8 月公開予定の映画『ロスト・イン・パリ』のトークショー付き日本最速試写会が、6 月 1 日(木)飯田橋アンスティチュ・フランセ東京内エスパス・イマージュにて開催され、抽選で選ばれた約 100 名の招待客が参加。盛況のうちに幕を閉じました。

今回、監督・脚本・製作・主演をつとめたドミニク・アベルとフィオナ・ゴードンが初来日。トークショーでは、ライター・編集者の小柳帝氏が聞き手となり、日本ではあまり知られていない両監督の作風や製作スタイル、今作のキャスティングや製作秘話を尋ねました。
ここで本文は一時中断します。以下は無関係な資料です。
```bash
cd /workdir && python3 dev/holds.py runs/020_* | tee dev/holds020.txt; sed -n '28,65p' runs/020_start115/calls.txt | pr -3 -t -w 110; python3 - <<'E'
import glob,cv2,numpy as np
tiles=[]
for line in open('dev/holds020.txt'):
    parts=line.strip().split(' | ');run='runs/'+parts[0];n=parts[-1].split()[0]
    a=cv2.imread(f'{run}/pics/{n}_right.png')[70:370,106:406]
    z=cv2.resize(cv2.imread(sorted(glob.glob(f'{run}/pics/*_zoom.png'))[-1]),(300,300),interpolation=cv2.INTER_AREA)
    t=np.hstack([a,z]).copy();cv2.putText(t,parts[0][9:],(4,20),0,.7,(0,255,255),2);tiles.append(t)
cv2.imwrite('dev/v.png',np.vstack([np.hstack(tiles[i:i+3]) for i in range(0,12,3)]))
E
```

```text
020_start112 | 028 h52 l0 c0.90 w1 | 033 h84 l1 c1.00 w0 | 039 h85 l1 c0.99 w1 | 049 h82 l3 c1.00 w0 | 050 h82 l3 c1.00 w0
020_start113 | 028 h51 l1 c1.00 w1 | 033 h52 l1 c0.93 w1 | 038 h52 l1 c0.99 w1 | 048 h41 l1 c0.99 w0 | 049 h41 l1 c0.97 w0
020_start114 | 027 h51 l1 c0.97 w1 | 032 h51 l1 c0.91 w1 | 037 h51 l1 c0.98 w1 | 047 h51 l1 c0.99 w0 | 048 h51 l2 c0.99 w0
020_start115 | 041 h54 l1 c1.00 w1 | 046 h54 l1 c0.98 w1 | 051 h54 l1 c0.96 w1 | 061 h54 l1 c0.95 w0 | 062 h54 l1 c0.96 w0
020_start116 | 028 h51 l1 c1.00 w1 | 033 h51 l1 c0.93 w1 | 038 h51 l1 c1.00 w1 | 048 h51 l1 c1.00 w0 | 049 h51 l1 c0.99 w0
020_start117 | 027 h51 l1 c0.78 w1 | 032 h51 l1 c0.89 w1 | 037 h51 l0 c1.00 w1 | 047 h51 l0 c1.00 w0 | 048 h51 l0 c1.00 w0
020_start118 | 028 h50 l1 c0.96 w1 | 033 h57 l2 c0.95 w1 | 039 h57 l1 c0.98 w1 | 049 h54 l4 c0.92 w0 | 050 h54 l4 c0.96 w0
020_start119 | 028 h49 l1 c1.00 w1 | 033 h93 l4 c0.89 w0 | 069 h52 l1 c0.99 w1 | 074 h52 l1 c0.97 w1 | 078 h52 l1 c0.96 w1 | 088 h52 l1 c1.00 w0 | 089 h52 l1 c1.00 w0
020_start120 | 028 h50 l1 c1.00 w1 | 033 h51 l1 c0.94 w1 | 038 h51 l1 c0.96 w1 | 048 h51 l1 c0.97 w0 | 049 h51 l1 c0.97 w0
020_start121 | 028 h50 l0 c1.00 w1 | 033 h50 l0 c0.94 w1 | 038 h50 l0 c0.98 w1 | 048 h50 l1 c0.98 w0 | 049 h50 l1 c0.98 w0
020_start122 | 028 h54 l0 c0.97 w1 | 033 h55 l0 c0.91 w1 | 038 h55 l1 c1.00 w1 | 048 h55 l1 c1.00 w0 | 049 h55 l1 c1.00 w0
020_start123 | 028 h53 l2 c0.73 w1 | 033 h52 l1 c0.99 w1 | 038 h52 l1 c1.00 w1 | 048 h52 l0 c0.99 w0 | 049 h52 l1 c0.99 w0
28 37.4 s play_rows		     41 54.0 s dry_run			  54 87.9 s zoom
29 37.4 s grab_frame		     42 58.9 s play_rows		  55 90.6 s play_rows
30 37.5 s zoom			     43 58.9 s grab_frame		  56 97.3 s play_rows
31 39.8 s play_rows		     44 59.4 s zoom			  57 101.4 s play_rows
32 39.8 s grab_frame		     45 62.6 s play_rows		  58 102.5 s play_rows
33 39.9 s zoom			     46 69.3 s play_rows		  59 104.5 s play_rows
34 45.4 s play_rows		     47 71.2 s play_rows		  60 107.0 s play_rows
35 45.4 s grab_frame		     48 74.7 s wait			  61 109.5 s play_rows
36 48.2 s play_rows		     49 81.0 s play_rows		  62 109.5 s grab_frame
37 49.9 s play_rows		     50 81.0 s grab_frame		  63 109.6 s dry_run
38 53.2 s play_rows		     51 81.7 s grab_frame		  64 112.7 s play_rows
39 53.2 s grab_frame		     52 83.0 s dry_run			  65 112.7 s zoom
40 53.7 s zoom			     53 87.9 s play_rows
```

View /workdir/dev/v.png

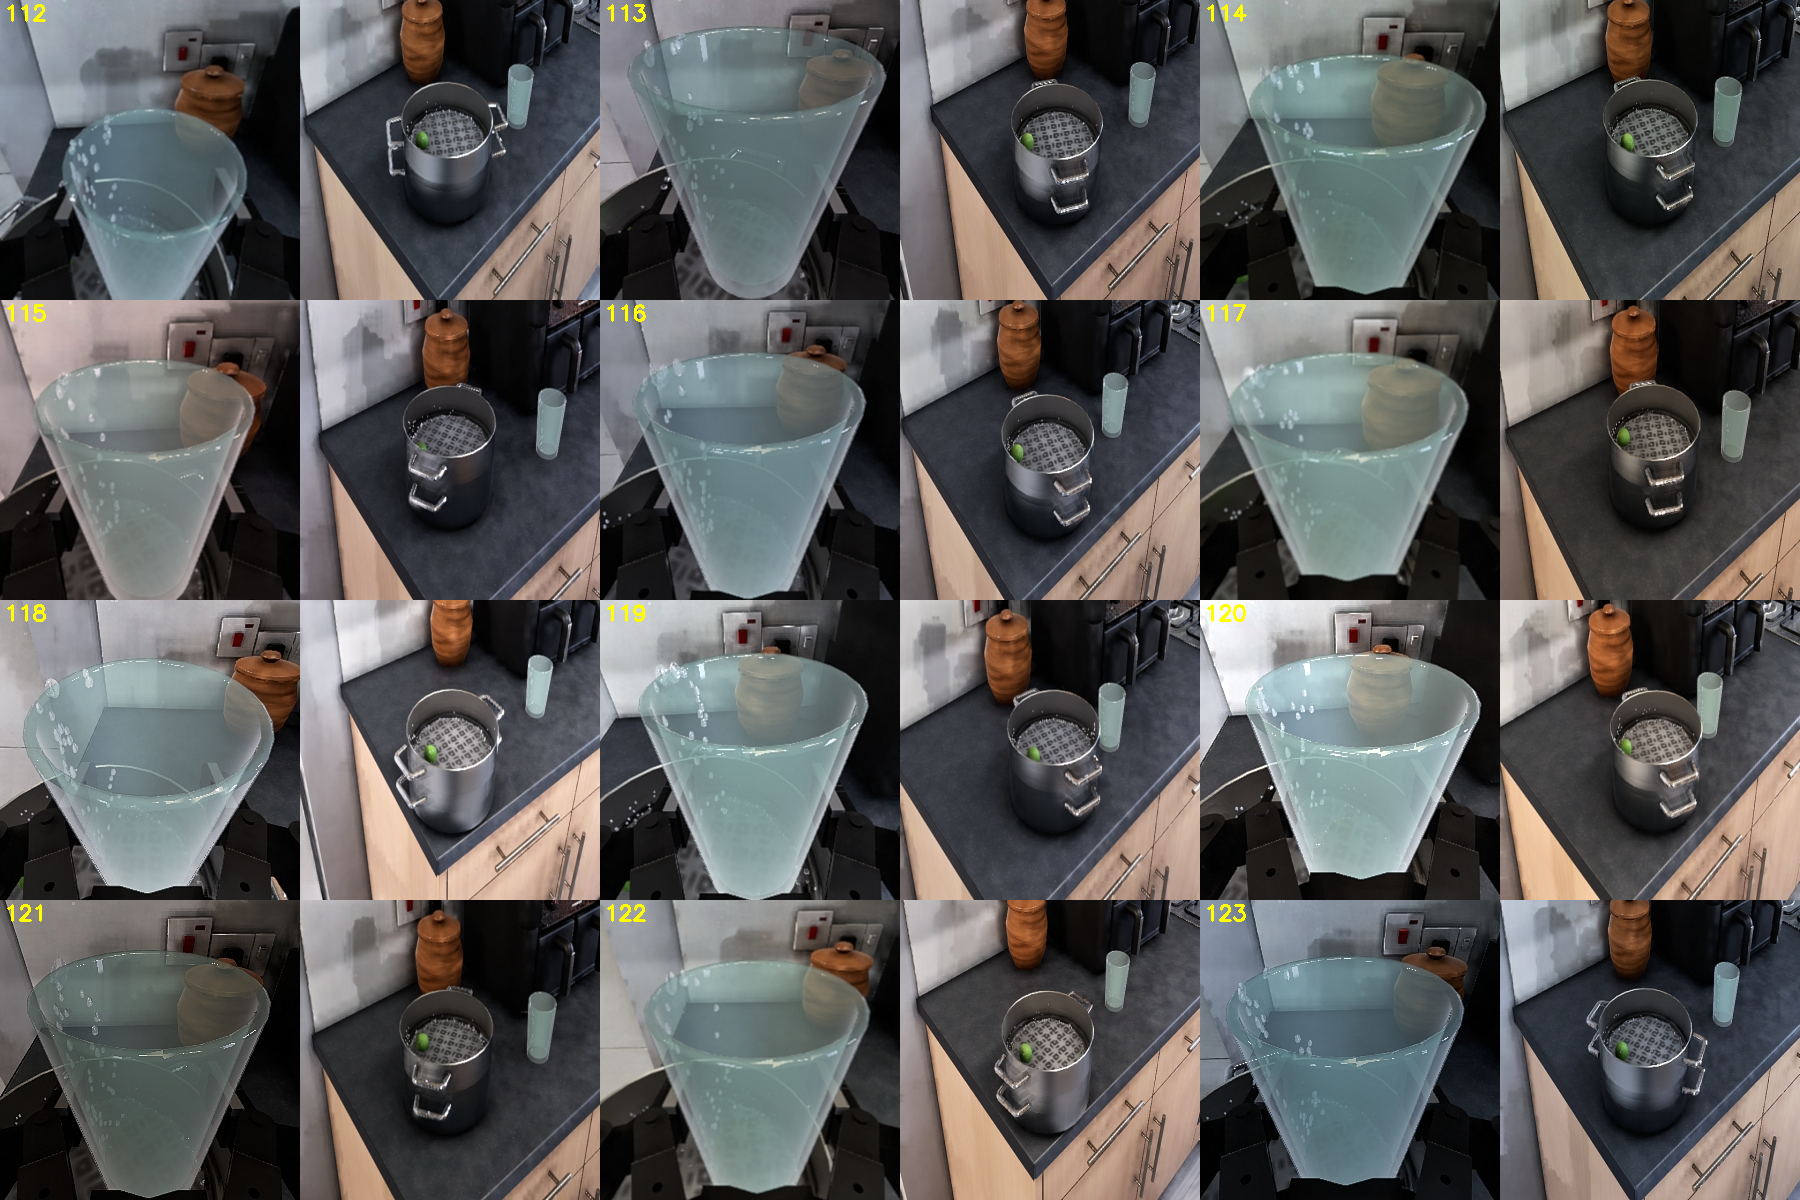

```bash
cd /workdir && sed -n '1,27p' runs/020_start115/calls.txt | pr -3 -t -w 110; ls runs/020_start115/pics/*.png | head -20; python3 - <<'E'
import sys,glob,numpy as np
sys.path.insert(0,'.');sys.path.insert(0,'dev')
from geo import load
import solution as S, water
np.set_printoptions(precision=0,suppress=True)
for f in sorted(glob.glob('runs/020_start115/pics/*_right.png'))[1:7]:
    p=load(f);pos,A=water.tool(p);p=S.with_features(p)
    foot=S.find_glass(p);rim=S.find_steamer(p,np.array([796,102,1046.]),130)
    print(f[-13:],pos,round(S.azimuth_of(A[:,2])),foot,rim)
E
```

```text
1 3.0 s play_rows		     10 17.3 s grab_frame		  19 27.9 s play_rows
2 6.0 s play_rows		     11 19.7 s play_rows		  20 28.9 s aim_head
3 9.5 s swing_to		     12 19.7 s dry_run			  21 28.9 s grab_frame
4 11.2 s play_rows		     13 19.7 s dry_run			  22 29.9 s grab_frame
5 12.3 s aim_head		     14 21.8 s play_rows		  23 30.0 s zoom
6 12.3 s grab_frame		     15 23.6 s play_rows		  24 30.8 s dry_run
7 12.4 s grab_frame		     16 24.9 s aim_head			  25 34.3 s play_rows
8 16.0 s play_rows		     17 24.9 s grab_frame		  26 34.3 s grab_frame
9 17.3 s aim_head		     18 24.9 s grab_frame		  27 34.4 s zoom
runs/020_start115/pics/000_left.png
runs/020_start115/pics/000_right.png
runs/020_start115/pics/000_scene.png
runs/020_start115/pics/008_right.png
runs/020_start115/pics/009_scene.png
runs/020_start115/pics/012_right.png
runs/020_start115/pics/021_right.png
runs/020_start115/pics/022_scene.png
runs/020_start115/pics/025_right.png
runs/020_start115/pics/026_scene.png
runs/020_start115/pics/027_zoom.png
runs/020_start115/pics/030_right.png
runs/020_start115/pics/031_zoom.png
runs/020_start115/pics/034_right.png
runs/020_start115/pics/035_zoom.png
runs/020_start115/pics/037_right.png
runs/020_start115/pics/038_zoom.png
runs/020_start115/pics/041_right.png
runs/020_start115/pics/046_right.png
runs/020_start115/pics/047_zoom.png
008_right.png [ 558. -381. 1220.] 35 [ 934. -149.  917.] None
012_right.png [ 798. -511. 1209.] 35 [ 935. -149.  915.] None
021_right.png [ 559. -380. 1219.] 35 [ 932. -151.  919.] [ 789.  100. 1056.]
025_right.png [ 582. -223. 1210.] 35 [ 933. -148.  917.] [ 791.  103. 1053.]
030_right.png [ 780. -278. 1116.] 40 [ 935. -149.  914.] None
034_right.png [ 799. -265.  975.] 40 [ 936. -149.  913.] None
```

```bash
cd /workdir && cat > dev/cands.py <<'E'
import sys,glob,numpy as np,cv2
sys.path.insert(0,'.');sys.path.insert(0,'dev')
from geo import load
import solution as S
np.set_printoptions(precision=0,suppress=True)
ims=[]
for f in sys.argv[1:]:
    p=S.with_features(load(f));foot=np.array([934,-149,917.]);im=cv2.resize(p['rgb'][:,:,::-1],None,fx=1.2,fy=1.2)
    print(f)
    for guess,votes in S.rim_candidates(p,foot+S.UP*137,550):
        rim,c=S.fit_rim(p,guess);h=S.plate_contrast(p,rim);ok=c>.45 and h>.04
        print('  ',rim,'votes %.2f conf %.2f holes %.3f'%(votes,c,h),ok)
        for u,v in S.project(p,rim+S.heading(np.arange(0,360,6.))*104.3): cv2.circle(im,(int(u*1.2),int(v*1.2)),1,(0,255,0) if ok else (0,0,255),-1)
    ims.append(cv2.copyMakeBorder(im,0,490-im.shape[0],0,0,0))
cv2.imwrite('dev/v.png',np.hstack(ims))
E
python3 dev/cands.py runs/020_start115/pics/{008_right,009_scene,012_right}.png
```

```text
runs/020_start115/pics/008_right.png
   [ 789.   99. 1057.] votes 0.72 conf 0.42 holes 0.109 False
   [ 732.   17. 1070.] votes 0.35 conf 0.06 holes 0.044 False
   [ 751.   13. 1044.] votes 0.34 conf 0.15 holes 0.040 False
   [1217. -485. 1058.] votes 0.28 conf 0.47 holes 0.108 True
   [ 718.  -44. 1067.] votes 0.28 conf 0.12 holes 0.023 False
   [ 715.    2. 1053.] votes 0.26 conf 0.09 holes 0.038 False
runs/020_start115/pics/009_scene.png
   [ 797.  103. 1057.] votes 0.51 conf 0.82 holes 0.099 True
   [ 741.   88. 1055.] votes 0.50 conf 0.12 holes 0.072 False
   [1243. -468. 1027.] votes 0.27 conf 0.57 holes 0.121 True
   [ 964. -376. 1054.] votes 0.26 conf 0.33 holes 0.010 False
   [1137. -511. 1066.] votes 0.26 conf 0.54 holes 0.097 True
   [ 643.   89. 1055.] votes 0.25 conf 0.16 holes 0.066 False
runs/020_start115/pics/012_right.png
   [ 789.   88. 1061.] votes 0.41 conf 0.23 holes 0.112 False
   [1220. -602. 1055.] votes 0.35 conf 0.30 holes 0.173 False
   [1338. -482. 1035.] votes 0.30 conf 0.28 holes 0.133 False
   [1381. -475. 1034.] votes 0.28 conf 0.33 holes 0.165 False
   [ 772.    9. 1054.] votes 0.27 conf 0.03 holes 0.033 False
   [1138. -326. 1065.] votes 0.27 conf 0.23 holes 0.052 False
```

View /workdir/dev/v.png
道化師(クラウン)出身の彼らがなぜ映画を作るようになったか、という質問に対しては、「もともと舞台・映画関係なく、ただクラウンになりたいと思っていました。私たちにとっては、たびたび影響を受けてきた映画を製作するようになったのは自然の流れ。チャップリンやキートン、ローレル&ハーディーなどクラウン出身の映画監督たちが、コミカルさだけでなく世界観までもフィルムに焼き付けていったのと同じです。」と回答。

今作の舞台にパリを選んだ理由としては、「フィオナが住むカナダの田舎とのコントラストをつけるため大都市が必要だったし、私たちが実際にパリで出会ったということ、そしてこの街をよく知っていること」とのことでしたがロケ地選びには苦労したようで、劇中に出てくる橋ひとつ選ぶのにも「セーヌ川沿いの橋をすべてロケハンし何千枚も写真を撮り、美術スタッフやスタイリストと相談した」とのこと。なお美術スタッフとは小津、カウリスマキなどの映画を一緒に観て共通言語を築いてきたそうです。

また今年 1 月に急逝したエマニュエル・リヴァ(『二十四時間の情事』(59)、『愛、アムール』(12))については、「この作品が彼女の遺作となったことを光栄に思います。彼女は、今作で演じたマーサのように軽やかで楽しい人でした。」と語りました。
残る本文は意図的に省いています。